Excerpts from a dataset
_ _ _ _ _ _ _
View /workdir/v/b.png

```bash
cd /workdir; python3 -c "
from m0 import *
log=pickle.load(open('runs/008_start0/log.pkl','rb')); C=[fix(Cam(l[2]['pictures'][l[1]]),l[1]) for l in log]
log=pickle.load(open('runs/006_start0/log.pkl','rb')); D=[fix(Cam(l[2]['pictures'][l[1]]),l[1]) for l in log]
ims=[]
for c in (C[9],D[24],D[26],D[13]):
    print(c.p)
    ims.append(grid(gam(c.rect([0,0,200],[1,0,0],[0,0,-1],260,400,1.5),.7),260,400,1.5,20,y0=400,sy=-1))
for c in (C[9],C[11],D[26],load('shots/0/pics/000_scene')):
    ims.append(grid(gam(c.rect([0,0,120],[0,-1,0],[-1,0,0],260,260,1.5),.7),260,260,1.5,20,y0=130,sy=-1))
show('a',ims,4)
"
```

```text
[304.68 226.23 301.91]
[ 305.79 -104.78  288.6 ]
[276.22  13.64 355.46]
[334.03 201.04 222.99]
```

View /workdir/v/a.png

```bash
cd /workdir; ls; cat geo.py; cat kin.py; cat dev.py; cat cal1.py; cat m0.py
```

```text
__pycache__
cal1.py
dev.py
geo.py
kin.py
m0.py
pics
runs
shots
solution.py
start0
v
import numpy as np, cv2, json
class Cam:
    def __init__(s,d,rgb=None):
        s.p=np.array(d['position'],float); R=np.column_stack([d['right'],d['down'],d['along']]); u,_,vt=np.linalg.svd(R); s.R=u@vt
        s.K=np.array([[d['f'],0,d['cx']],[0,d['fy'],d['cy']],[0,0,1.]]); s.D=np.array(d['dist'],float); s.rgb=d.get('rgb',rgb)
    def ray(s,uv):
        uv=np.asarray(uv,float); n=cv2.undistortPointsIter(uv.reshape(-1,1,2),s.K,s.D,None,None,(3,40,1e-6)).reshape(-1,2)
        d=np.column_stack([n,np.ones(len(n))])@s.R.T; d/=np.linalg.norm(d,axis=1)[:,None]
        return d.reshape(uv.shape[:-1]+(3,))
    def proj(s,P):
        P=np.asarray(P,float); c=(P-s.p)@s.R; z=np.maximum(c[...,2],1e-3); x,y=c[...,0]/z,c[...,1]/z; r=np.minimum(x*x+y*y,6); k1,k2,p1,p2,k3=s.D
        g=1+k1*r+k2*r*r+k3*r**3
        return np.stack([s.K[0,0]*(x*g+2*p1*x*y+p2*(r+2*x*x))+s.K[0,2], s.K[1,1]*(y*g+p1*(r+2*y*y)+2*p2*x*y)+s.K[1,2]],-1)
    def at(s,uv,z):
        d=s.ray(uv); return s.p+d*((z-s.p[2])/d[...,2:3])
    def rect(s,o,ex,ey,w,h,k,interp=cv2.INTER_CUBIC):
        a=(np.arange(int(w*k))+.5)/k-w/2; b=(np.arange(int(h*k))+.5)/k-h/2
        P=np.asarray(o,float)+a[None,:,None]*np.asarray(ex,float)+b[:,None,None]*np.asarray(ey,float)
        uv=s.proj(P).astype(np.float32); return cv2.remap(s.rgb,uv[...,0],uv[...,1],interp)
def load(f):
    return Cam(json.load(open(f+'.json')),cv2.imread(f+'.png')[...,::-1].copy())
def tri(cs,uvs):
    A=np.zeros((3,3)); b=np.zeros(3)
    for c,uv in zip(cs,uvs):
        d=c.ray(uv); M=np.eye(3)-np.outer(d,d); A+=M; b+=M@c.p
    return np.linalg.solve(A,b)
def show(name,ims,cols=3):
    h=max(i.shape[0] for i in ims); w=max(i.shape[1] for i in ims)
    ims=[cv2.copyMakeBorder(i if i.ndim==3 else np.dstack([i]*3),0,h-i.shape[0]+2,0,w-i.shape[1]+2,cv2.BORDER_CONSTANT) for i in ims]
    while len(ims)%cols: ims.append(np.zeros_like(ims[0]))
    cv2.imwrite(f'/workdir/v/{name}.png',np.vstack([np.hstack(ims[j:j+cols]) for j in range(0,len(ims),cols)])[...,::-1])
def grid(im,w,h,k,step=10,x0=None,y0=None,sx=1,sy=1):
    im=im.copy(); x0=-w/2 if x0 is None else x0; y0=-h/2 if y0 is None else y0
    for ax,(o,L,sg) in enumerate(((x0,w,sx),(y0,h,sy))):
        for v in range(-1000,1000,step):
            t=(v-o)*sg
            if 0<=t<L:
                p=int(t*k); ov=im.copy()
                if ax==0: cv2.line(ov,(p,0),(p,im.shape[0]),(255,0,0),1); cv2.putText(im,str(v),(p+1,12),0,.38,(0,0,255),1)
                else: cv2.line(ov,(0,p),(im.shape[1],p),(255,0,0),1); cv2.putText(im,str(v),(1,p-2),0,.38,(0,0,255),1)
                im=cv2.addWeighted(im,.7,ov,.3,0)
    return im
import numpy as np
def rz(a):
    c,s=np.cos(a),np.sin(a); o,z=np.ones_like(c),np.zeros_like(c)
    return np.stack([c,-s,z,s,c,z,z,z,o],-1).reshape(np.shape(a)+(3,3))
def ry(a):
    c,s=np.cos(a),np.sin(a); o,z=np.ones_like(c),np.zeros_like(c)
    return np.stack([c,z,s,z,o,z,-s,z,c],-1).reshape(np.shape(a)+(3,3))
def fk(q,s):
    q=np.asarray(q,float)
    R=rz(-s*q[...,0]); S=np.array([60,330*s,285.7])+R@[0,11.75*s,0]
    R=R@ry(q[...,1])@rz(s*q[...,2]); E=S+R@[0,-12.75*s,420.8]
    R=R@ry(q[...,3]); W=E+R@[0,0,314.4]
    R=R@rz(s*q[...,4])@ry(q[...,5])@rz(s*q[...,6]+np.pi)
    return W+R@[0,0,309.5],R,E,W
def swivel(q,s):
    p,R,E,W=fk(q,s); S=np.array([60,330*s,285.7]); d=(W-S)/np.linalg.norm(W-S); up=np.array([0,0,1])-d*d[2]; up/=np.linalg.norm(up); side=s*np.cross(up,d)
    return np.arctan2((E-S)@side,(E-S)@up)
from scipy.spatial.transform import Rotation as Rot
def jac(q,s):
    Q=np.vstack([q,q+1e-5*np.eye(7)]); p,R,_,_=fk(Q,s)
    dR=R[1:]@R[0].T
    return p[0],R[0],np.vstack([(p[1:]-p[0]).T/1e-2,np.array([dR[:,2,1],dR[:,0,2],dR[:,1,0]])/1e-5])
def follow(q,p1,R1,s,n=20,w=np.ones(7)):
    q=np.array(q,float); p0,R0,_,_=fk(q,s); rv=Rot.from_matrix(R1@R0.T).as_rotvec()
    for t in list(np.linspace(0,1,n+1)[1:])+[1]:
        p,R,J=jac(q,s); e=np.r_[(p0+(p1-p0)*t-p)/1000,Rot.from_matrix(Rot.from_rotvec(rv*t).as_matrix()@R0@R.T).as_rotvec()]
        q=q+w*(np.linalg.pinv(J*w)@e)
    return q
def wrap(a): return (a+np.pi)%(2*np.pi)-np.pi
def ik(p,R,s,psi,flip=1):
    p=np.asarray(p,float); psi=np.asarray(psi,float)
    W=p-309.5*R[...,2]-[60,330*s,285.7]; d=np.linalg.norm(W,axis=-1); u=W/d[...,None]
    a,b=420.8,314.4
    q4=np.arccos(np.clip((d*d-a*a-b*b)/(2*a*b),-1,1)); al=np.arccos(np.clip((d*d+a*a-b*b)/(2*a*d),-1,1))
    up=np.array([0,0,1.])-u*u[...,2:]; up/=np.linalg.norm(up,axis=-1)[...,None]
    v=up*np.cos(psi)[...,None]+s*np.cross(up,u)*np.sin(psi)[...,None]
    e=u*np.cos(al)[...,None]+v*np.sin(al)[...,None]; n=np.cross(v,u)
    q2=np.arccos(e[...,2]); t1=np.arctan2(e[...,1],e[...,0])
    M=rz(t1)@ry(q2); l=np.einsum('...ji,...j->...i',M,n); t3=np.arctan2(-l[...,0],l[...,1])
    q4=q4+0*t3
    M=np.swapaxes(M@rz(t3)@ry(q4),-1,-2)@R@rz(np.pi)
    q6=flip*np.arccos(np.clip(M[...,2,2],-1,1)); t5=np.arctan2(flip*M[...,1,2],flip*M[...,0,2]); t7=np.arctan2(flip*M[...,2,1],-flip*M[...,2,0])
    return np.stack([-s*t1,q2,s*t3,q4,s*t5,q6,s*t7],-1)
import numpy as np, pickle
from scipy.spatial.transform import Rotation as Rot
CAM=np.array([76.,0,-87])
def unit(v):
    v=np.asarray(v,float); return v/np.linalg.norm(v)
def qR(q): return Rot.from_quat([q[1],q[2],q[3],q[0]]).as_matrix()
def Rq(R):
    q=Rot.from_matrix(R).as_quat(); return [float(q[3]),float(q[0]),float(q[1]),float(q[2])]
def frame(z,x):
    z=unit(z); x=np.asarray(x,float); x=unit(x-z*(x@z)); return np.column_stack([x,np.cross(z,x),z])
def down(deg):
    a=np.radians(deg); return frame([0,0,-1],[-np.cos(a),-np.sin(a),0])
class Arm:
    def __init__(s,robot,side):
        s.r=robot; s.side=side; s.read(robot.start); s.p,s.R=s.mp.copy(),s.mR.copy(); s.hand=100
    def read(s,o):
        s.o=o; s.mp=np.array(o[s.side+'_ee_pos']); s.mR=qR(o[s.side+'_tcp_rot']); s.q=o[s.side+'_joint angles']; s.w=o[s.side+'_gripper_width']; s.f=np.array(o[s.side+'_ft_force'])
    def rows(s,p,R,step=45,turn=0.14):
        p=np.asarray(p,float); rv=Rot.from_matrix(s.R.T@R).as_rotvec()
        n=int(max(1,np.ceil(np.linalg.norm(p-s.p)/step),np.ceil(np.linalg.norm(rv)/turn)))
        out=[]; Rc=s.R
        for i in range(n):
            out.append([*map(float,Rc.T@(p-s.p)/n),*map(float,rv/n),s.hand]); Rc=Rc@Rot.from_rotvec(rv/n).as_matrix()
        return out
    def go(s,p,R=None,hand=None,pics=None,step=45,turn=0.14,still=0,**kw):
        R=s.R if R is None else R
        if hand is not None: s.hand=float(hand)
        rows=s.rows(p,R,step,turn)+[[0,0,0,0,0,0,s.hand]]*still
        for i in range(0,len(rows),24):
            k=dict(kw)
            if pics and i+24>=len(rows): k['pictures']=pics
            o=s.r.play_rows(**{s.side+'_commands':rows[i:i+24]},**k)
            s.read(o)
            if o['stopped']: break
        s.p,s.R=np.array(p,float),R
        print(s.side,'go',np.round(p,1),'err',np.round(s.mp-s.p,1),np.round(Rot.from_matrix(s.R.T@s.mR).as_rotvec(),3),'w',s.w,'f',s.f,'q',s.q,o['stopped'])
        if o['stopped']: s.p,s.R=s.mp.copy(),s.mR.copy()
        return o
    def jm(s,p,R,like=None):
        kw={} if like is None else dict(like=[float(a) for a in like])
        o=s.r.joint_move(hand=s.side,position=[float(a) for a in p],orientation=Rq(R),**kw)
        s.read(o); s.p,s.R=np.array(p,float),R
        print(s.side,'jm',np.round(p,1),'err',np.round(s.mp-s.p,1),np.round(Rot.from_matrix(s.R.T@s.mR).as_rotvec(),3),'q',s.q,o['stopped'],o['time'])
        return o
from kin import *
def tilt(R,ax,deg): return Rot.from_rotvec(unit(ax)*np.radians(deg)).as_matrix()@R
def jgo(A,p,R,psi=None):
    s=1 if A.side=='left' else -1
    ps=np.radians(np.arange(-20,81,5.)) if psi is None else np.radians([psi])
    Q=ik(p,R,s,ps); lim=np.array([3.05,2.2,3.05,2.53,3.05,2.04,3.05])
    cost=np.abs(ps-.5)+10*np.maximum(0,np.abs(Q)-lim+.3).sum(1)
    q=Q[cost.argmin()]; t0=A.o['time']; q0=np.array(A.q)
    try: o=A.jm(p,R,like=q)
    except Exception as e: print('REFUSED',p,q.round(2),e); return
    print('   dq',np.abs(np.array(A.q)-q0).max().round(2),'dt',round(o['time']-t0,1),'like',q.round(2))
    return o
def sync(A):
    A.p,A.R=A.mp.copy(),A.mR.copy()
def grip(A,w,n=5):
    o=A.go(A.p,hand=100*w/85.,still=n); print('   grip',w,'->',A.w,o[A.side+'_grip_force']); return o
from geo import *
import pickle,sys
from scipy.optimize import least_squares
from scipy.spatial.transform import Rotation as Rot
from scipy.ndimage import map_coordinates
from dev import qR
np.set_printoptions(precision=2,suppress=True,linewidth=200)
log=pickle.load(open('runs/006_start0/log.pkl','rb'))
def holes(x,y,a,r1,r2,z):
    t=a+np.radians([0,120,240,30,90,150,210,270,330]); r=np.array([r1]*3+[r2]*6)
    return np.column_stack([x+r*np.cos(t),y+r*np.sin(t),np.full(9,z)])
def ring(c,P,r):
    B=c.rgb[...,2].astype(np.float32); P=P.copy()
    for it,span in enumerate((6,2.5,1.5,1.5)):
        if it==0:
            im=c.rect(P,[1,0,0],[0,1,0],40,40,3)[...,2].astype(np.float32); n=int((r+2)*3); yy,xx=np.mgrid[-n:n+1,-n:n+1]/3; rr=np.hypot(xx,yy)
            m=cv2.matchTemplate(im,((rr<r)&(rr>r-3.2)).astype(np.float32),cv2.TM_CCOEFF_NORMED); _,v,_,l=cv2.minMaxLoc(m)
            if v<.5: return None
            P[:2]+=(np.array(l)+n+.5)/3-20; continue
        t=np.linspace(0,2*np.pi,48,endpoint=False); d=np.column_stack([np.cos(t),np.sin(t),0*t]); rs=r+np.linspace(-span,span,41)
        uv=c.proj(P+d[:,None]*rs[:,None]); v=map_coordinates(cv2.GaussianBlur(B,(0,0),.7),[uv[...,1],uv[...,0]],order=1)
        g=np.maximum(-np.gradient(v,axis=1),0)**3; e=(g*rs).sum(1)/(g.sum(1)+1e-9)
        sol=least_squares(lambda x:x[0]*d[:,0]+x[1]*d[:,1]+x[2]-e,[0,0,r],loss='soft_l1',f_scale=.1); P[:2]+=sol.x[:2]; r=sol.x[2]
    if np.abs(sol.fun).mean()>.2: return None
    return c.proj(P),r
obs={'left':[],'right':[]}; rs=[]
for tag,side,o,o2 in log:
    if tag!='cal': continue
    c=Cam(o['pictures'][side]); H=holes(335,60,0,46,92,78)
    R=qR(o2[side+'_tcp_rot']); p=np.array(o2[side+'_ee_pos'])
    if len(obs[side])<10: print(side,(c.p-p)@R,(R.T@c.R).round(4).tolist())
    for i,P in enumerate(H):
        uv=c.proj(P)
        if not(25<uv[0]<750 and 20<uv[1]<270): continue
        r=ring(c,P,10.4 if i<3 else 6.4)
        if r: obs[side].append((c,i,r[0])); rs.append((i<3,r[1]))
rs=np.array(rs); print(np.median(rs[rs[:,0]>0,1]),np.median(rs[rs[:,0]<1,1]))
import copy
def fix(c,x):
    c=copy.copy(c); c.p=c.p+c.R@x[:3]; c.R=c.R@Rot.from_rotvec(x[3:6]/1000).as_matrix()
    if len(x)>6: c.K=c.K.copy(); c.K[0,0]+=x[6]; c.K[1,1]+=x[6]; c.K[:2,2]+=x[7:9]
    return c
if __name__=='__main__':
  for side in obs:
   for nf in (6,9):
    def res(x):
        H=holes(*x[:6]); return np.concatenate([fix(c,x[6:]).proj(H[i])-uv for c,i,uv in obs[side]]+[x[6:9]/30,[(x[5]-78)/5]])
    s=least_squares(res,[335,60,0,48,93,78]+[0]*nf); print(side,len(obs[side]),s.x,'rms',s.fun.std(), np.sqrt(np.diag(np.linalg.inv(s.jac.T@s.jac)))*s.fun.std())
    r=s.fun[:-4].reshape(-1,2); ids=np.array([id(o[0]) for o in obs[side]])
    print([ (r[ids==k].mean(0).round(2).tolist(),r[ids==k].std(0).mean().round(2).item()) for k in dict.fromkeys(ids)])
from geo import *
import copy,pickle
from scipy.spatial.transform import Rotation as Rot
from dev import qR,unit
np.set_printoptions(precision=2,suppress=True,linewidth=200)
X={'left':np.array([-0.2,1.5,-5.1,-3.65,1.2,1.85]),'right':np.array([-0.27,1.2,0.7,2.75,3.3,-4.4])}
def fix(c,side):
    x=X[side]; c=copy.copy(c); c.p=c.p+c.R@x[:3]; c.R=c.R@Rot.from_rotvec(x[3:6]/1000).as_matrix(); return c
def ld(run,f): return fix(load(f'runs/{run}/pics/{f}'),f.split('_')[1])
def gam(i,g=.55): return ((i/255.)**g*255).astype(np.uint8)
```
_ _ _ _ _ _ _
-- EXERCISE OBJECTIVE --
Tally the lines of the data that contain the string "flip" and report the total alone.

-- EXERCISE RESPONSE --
2